Raskòlnikov, ha ucciso l’usuraia per liberarsi dalla morale comune, in nome di una morale del superuomo; ma il compito più arduo, che dopo questo episodio lo attende, è la liberazione dal senso di colpa.

Secondo lui, i grandi personaggi come Napoleone non hanno mai avuto nelle loro procedere, di fronte ad uccisioni di uomini (che si rendevano necessarie per realizzare i loro progetti) sensi di colpa. Anche il nostro protagonista vorrebbe giustificare il suo atto in nome di un principio, per poter dire: non ho ucciso una persona, ma un principio.

È qui che Raskòlnikov, incontrerà il suo fallimento, egli infatti non riuscirà a liberarsi dal senso di colpa, nonostante tutti i suoi sforzi psicologici per arrivare alla totale convinzione che il suo atto era necessario per imporsi e realizzare il suo sogno di una vaga giustizia, entro il quale voleva giustificare tutte le sue azioni. Come scrive Pareyson:

Raskòlnikov s’accorge che ha saputo soltanto uccidere, ma non trasgredire cioè non è riuscito a scavalcare: ha ucciso la vecchia usuraia, ma non ha superato la legge; ha perpetrato un omicidio, ma non si è collocato al di là della norma morale.

Dunque, Raskòlnikov ha fallito nella ricerca di una libertà assoluta, illimitata, arbitraria. Si accorge di non essere Napoleone, ma di essere un «Pidocchio», un pidocchio come tutti gli altri, anzi un «Pidocchio estetico», che è ancora peggio, perché è indice di un animo immondo e schifoso.

A tale proposito c’è una citazione molto chiarificante dello stesso Dostoevskij, che spiega cosa sia un’azione morale, identificando la morale non come la pura libertà di scelta fuori da ogni regola, ma la libertà di scelta tenendo in considerazione un’autorità superiore:

A Kavelin. Voi dite che la moralità è solo agire secondo la propria convinzione. Ma da dove mai lo avete dedotto?
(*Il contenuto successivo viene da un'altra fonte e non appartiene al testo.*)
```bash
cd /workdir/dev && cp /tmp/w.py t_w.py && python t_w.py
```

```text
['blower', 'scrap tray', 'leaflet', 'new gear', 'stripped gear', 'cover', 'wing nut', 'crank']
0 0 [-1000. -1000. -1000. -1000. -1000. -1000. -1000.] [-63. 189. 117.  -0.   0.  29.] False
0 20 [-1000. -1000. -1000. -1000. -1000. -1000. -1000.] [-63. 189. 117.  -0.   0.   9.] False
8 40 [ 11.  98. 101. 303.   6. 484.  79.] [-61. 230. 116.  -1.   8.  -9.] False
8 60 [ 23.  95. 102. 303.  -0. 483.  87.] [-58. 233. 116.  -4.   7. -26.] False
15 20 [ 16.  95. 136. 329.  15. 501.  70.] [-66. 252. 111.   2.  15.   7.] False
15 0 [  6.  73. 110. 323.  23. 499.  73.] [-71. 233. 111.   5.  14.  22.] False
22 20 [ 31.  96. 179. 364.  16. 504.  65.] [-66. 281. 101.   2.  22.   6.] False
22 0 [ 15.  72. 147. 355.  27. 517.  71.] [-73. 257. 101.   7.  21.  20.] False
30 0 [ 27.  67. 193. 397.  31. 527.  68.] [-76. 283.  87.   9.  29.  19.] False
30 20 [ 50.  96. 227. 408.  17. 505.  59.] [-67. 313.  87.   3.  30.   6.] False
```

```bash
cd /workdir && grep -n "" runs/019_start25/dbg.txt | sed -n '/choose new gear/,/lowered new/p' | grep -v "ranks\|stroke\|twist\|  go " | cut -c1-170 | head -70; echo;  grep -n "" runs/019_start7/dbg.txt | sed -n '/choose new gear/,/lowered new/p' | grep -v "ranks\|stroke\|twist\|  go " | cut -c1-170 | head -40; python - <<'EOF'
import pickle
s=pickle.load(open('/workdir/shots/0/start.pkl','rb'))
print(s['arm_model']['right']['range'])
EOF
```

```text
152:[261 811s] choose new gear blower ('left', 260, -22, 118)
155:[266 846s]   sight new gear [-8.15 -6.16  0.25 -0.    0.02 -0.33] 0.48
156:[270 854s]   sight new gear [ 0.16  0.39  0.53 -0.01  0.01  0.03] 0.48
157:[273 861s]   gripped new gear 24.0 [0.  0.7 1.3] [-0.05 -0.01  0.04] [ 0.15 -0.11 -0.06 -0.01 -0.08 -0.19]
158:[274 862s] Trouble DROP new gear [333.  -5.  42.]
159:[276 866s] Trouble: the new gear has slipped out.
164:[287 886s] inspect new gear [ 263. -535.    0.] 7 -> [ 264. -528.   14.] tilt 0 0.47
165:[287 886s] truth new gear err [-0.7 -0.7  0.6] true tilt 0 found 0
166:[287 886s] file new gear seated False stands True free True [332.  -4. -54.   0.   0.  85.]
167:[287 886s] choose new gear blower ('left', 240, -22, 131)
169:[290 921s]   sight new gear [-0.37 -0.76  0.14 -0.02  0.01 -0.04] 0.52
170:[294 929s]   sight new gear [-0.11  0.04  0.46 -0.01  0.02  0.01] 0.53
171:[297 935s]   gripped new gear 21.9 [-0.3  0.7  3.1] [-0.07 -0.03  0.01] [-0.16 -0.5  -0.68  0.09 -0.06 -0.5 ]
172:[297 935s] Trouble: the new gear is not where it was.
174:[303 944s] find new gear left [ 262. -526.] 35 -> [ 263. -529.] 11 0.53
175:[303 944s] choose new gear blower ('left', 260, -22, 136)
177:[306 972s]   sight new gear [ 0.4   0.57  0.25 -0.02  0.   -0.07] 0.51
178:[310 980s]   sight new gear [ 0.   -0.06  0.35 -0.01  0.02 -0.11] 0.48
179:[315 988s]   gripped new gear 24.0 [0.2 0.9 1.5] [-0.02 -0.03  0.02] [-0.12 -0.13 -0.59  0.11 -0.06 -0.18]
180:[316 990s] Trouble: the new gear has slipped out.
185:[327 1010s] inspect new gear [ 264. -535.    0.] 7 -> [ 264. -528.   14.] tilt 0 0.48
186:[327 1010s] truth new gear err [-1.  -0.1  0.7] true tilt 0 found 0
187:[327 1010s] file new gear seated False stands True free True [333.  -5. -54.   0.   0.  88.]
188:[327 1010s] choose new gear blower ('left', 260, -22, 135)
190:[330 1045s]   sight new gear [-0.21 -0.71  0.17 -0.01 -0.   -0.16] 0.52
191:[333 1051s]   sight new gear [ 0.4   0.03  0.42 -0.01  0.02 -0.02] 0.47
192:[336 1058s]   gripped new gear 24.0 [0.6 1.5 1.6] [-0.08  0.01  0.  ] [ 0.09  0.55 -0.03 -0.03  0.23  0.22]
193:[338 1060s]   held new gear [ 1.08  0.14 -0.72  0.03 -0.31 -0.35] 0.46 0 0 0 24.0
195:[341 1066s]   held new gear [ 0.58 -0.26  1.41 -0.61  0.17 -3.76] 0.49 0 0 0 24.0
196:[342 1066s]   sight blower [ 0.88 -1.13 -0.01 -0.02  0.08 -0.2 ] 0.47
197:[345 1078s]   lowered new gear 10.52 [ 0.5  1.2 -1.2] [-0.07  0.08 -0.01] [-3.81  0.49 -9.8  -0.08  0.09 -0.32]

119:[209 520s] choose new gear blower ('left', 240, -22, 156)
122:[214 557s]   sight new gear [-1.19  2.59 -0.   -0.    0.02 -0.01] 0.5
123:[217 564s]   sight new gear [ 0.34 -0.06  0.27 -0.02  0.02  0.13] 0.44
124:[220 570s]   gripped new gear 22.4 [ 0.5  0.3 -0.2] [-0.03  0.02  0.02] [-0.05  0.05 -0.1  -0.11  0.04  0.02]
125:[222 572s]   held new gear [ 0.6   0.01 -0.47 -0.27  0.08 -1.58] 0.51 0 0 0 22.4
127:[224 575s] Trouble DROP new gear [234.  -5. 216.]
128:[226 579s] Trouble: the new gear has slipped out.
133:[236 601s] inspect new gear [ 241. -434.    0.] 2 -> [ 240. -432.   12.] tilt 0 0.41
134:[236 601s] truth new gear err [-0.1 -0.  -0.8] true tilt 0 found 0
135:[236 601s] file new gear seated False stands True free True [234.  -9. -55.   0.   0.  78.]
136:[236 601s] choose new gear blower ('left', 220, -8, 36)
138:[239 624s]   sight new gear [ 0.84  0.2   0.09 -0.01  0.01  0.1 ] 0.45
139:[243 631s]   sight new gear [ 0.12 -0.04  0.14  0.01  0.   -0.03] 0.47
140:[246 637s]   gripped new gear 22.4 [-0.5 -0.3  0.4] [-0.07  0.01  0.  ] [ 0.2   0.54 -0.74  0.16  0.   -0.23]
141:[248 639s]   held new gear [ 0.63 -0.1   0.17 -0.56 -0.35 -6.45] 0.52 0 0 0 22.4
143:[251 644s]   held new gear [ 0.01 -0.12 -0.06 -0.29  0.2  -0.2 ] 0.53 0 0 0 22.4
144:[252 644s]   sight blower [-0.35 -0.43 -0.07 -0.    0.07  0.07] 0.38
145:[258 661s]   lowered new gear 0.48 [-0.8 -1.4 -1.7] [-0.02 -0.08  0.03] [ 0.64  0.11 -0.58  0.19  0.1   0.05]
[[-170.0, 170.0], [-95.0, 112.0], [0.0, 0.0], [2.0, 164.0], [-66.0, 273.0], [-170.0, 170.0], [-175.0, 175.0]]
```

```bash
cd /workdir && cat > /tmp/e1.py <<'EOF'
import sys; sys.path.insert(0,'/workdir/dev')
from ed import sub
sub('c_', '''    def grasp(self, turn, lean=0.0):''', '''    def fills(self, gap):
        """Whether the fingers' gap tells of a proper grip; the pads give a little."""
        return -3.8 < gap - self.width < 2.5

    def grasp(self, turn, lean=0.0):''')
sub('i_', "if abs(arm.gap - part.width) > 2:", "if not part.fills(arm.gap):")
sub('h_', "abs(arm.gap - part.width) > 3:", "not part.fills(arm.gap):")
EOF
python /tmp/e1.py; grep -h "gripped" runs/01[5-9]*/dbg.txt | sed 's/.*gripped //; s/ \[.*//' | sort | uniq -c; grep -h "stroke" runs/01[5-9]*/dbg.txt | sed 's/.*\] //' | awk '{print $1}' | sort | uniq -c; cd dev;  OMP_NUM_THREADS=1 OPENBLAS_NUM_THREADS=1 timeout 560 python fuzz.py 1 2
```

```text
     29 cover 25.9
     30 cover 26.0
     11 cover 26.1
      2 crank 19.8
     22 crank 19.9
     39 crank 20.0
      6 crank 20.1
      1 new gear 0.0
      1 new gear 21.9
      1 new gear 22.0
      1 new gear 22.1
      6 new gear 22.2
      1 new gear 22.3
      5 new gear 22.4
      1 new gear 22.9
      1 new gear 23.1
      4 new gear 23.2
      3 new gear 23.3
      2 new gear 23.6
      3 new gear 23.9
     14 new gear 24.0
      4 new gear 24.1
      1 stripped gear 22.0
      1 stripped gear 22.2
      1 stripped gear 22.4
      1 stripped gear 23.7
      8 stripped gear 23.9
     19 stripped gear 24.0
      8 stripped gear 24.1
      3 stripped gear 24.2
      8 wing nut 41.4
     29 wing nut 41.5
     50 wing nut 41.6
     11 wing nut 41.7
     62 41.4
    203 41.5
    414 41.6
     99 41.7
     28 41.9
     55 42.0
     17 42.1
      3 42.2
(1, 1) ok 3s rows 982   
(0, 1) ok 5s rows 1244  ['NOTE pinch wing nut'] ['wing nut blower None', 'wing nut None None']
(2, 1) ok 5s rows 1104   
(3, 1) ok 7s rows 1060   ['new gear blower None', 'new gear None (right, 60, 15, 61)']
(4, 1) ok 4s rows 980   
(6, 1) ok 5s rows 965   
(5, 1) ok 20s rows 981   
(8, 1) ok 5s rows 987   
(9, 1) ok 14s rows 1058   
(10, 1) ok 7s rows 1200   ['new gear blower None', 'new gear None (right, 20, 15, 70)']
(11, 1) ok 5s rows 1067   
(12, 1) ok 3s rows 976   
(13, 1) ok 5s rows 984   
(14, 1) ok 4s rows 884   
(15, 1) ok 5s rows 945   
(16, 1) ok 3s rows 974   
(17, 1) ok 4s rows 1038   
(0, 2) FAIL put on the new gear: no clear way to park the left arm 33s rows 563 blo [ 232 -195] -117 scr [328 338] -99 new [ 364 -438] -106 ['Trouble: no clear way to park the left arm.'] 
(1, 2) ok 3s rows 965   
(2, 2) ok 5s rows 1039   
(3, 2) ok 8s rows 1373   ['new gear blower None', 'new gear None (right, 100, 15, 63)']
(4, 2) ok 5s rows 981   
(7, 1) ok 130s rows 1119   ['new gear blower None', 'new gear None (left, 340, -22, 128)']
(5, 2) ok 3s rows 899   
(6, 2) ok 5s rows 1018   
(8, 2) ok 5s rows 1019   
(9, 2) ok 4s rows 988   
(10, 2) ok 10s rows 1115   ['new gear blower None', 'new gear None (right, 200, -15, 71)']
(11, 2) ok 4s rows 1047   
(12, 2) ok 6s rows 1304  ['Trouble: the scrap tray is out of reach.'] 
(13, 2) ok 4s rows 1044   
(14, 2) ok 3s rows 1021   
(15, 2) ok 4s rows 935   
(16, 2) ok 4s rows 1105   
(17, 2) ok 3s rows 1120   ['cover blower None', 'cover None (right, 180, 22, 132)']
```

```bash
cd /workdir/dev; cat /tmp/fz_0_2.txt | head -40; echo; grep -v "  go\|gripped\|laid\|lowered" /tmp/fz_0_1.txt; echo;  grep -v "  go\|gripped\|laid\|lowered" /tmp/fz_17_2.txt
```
Io non vi credo affatto e vi dico anzi al contrario che è immorale agire secondo le proprie convinzioni. E voi ovviamente non mi potete più controbattere assolutamente nulla.Versare il sangue non lo ritenete morale, ma versare il sangue in base alla propria convinzione questi sì che lo ritenete morale. Ma, consentitemi allora, perché sarebbe immorale versare il sangue?
Se non abbiamo un’autorità nella fede e in Cristo, allora ci smarriremmo sempre.
Ci sono delle idee morali. Ed esse nascono dal senso religioso, ma non potranno mai essere giustificate con la sola logica.
Vivere diventerebbe impossibile.

Dostoevskij all’interno di una simile affermazione critica la morale vista come sottomissione alla necessità di uccidere in una necessità guidata dai propri istinti e dalle proprie pulsioni, la libertà di Raskòlnikov è immorale perché si muove su un binario sbagliato. Questa libertà assomiglia ad una ribellione degli schiavi, mentre scompare anche la morale stessa, prima ridotta alla pura forma e poi più esplicitamente negata attraverso la negazione di ciò che la costituisce come esperienza morale: il suo essere rapporto tra persona, una «vita vivente» e non delle «formule e categorie» che rendono possibile ogni forma di violenza omicida come quella compiuta da Raskòlnikov.